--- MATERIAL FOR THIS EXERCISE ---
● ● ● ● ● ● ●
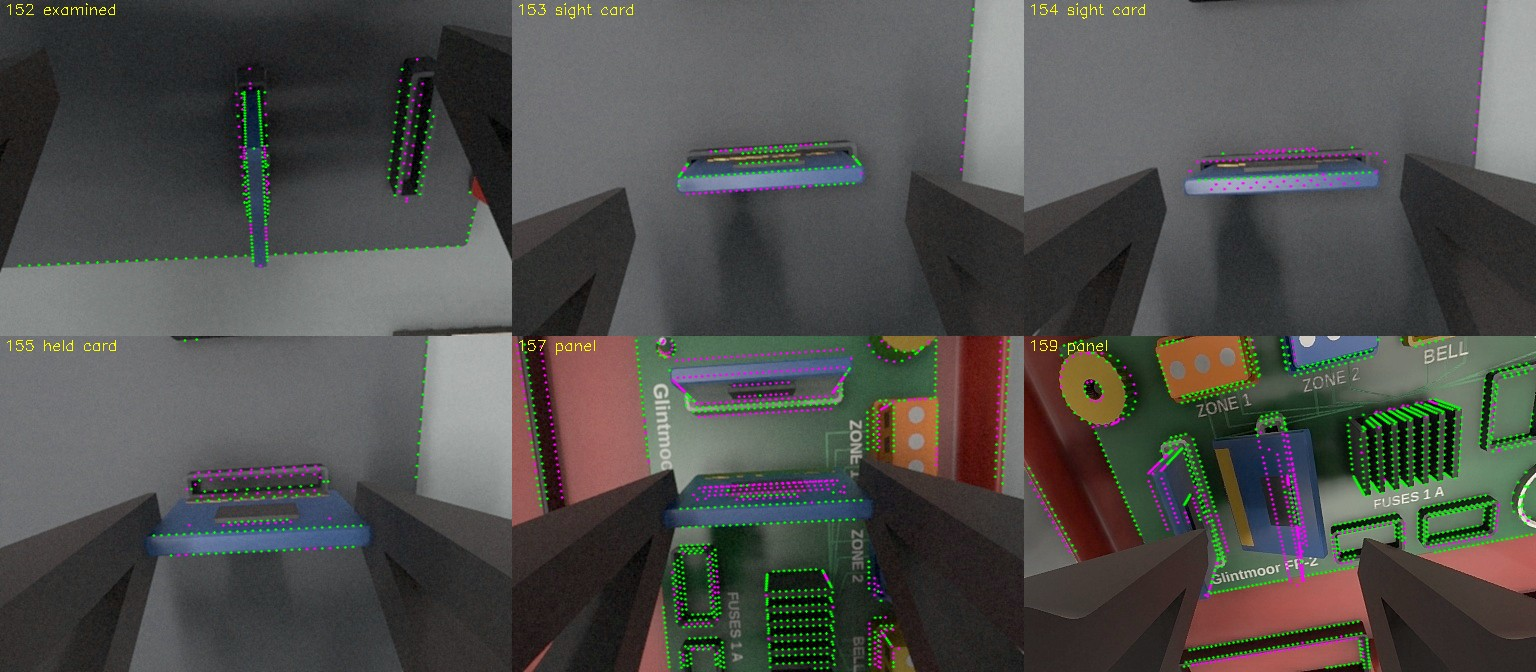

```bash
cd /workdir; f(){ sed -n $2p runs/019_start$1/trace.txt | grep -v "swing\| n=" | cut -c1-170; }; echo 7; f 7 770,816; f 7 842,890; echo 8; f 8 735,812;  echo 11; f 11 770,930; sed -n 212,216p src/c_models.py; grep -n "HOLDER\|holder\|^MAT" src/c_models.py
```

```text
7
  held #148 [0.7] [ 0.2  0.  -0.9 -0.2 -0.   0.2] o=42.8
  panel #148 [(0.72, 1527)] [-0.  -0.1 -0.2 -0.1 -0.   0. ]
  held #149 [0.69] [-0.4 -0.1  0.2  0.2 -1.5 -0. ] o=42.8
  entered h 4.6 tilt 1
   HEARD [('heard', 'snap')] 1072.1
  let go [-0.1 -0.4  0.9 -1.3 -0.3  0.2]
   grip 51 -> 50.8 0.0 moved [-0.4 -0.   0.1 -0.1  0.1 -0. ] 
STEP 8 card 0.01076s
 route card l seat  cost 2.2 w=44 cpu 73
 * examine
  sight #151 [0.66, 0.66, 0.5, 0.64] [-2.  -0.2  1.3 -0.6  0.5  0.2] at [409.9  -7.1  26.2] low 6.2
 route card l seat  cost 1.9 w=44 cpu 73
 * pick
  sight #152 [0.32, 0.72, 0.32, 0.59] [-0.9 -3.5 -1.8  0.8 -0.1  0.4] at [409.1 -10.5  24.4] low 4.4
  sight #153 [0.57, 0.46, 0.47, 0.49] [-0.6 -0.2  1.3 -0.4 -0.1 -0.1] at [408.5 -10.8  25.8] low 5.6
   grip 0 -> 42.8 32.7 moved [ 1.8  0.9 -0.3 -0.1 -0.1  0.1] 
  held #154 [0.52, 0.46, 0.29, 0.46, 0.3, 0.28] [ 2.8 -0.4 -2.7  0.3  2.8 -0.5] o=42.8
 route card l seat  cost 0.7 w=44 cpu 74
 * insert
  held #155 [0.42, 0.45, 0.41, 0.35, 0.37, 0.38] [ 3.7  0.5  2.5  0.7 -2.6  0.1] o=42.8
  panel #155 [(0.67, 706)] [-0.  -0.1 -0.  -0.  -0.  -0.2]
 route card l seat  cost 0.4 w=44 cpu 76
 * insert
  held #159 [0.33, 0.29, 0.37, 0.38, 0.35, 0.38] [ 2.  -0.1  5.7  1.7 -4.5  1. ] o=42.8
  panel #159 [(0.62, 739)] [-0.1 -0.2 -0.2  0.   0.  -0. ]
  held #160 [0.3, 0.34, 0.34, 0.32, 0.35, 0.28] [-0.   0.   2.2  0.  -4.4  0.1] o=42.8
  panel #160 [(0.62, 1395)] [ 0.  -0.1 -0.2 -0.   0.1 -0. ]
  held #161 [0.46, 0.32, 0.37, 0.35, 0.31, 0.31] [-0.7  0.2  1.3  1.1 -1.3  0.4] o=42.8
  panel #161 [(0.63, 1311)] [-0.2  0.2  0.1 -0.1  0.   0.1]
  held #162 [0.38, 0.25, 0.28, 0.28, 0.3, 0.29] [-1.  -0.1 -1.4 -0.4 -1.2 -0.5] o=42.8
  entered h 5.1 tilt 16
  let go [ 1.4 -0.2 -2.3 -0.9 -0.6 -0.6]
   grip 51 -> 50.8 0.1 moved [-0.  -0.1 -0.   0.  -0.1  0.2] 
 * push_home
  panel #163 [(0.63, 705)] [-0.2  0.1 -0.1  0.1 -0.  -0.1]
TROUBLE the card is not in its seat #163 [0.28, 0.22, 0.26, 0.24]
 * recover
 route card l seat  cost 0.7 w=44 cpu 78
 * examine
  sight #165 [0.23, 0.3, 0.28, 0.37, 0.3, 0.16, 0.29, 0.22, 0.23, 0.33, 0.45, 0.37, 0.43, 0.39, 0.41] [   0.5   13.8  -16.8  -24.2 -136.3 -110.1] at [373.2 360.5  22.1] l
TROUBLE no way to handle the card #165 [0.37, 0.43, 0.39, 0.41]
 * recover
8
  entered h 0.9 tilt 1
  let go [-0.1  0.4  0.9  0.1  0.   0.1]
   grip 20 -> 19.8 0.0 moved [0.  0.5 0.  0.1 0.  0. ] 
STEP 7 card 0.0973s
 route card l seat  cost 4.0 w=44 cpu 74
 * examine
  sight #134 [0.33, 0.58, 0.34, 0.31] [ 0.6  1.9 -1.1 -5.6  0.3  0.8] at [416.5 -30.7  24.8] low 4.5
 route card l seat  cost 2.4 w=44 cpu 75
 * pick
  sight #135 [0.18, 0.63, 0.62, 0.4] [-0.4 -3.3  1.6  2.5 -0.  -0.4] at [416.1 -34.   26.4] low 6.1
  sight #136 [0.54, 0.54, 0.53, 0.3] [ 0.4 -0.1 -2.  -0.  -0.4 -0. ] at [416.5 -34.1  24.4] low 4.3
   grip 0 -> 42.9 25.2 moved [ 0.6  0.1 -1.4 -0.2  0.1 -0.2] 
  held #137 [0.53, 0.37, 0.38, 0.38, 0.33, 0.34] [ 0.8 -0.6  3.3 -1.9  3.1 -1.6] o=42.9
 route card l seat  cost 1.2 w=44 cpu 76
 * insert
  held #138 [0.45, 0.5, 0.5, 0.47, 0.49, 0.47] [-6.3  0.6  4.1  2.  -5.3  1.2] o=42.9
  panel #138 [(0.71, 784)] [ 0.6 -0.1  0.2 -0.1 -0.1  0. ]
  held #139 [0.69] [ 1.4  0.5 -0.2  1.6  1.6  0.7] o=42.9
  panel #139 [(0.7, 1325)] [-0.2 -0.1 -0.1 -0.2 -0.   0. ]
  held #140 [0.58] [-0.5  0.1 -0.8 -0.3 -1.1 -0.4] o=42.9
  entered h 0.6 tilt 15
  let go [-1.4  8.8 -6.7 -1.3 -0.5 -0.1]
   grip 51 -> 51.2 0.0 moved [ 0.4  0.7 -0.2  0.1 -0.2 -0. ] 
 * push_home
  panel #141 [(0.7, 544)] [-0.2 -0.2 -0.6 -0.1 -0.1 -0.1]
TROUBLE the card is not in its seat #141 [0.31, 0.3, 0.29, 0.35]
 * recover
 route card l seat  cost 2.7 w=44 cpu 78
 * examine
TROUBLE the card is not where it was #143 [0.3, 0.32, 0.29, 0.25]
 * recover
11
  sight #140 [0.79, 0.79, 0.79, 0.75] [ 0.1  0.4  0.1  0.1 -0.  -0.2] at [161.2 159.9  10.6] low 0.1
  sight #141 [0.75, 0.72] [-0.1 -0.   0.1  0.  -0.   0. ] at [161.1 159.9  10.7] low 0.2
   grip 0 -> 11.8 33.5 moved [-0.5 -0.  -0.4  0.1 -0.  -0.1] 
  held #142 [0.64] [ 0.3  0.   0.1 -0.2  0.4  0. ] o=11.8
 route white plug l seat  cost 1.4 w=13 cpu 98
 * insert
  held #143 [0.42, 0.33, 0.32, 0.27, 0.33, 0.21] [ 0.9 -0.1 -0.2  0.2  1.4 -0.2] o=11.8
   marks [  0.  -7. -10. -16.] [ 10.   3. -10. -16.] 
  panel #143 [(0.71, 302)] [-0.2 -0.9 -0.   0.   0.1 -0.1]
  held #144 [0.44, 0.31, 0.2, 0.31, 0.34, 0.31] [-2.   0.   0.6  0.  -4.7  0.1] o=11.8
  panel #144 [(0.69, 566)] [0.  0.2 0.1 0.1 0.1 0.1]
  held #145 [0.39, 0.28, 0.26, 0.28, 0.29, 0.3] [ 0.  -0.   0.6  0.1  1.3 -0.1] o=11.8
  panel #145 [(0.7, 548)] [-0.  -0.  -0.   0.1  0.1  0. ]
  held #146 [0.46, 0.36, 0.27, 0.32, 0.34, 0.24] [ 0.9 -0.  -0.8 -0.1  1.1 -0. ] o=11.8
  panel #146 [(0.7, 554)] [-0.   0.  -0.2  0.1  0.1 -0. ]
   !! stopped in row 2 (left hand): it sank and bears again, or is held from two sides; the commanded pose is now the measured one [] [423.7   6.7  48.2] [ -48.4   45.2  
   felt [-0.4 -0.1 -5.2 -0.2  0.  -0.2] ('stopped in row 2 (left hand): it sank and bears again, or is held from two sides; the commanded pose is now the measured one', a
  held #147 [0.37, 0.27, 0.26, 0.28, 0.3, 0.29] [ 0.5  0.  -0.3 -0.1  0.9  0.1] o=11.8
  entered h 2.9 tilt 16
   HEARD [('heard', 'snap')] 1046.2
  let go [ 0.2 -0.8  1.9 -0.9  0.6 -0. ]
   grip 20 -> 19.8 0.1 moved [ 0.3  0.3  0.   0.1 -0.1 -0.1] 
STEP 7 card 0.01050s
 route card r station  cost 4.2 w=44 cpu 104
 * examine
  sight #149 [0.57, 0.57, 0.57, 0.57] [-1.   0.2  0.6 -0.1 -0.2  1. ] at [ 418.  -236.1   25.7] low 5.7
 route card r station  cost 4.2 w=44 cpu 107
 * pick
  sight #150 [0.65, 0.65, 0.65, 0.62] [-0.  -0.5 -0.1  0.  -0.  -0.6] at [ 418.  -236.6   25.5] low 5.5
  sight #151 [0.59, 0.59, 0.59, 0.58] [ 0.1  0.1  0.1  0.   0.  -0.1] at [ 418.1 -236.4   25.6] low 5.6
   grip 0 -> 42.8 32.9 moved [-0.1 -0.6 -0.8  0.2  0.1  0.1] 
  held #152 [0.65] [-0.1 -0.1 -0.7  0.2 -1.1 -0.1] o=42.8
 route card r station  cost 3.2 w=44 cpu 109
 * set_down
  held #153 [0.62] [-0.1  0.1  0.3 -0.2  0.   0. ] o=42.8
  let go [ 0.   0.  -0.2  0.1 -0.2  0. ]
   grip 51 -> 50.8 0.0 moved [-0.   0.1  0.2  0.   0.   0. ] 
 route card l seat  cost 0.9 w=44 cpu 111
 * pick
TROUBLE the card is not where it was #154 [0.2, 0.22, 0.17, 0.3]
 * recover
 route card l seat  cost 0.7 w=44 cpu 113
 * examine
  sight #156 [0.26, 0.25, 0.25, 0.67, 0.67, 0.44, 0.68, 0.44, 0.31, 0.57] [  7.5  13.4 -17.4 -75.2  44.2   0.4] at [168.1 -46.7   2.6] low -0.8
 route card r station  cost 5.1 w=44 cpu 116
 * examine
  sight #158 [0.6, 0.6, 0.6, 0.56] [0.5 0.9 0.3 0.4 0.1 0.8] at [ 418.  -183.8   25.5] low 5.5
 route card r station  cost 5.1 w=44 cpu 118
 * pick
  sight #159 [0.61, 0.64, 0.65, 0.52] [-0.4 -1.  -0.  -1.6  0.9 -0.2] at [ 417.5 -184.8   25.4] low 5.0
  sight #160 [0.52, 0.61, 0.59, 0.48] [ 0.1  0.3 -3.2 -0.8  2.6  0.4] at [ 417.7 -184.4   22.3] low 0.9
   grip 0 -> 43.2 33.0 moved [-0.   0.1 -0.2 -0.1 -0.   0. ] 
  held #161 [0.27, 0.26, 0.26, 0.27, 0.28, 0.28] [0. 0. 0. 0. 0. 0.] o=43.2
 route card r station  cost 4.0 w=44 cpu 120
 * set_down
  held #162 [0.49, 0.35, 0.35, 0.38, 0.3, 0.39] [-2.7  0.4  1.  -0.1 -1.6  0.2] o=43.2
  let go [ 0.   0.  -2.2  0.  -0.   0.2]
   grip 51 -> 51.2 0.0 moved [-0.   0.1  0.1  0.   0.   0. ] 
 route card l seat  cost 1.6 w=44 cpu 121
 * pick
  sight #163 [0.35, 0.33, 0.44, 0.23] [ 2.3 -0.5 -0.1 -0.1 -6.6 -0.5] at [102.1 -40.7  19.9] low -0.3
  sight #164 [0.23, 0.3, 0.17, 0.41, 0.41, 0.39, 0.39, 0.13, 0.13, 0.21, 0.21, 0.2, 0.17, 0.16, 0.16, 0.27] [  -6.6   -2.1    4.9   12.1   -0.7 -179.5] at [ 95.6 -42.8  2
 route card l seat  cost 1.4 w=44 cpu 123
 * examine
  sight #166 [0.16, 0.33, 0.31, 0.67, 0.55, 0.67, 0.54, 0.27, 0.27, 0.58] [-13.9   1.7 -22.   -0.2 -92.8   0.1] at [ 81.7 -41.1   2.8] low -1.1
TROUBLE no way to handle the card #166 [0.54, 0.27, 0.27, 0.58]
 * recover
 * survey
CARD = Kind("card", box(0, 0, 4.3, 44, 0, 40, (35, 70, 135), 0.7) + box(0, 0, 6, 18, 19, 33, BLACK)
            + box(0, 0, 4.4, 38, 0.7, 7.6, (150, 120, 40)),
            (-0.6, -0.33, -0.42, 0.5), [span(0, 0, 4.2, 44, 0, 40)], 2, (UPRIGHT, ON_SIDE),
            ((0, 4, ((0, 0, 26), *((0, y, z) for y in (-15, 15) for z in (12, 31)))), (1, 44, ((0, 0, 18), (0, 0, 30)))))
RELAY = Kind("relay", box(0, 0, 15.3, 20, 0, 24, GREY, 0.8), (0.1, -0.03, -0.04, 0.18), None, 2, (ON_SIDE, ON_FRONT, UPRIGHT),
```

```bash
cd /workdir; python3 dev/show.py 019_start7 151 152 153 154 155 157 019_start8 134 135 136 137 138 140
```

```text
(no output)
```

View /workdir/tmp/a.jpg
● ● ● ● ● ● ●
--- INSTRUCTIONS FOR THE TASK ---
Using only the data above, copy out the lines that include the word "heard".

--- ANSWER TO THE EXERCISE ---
   HEARD [('heard', 'snap')] 1072.1
   HEARD [('heard', 'snap')] 1046.2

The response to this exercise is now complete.